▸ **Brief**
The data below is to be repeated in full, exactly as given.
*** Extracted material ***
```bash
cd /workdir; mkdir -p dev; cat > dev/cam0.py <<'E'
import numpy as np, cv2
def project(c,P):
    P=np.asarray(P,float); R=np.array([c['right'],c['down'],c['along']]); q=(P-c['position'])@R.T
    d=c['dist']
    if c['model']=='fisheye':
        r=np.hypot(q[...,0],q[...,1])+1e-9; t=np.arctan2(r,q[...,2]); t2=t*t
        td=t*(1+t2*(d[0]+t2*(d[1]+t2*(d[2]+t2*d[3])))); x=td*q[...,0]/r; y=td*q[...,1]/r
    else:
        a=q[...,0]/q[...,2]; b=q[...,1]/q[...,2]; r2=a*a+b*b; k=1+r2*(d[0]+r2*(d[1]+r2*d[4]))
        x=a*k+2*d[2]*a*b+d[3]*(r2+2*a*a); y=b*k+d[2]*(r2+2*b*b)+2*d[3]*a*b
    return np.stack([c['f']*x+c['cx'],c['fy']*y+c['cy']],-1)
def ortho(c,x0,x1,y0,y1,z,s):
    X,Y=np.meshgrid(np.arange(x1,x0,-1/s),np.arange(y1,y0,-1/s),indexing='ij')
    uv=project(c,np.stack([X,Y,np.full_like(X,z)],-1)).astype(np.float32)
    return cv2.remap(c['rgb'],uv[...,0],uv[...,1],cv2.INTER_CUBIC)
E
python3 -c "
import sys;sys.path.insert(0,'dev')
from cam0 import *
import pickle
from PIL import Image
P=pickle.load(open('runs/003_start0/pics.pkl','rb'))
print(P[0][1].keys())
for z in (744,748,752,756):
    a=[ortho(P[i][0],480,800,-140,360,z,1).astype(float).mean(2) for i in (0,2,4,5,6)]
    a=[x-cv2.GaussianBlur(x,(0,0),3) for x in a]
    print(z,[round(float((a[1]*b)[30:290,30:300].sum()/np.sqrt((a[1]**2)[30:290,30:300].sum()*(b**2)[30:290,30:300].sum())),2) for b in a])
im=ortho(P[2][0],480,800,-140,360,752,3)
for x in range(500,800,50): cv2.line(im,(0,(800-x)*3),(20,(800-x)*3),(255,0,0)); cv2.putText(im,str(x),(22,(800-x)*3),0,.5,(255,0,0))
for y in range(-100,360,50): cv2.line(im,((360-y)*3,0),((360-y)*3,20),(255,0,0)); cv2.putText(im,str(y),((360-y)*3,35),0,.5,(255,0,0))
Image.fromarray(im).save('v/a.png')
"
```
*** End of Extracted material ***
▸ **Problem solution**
```bash
cd /workdir; mkdir -p dev; cat > dev/cam0.py <<'E'
import numpy as np, cv2
def project(c,P):
    P=np.asarray(P,float); R=np.array([c['right'],c['down'],c['along']]); q=(P-c['position'])@R.T
    d=c['dist']
    if c['model']=='fisheye':
        r=np.hypot(q[...,0],q[...,1])+1e-9; t=np.arctan2(r,q[...,2]); t2=t*t
        td=t*(1+t2*(d[0]+t2*(d[1]+t2*(d[2]+t2*d[3])))); x=td*q[...,0]/r; y=td*q[...,1]/r
    else:
        a=q[...,0]/q[...,2]; b=q[...,1]/q[...,2]; r2=a*a+b*b; k=1+r2*(d[0]+r2*(d[1]+r2*d[4]))
        x=a*k+2*d[2]*a*b+d[3]*(r2+2*a*a); y=b*k+d[2]*(r2+2*b*b)+2*d[3]*a*b
    return np.stack([c['f']*x+c['cx'],c['fy']*y+c['cy']],-1)
def ortho(c,x0,x1,y0,y1,z,s):
    X,Y=np.meshgrid(np.arange(x1,x0,-1/s),np.arange(y1,y0,-1/s),indexing='ij')
    uv=project(c,np.stack([X,Y,np.full_like(X,z)],-1)).astype(np.float32)
    return cv2.remap(c['rgb'],uv[...,0],uv[...,1],cv2.INTER_CUBIC)
E
python3 -c "
import sys;sys.path.insert(0,'dev')
from cam0 import *
import pickle
from PIL import Image
P=pickle.load(open('runs/003_start0/pics.pkl','rb'))
print(P[0][1].keys())
for z in (744,748,752,756):
    a=[ortho(P[i][0],480,800,-140,360,z,1).astype(float).mean(2) for i in (0,2,4,5,6)]
    a=[x-cv2.GaussianBlur(x,(0,0),3) for x in a]
    print(z,[round(float((a[1]*b)[30:290,30:300].sum()/np.sqrt((a[1]**2)[30:290,30:300].sum()*(b**2)[30:290,30:300].sum())),2) for b in a])
im=ortho(P[2][0],480,800,-140,360,752,3)
for x in range(500,800,50): cv2.line(im,(0,(800-x)*3),(20,(800-x)*3),(255,0,0)); cv2.putText(im,str(x),(22,(800-x)*3),0,.5,(255,0,0))
for y in range(-100,360,50): cv2.line(im,((360-y)*3,0),((360-y)*3,20),(255,0,0)); cv2.putText(im,str(y),((360-y)*3,35),0,.5,(255,0,0))
Image.fromarray(im).save('v/a.png')
"
```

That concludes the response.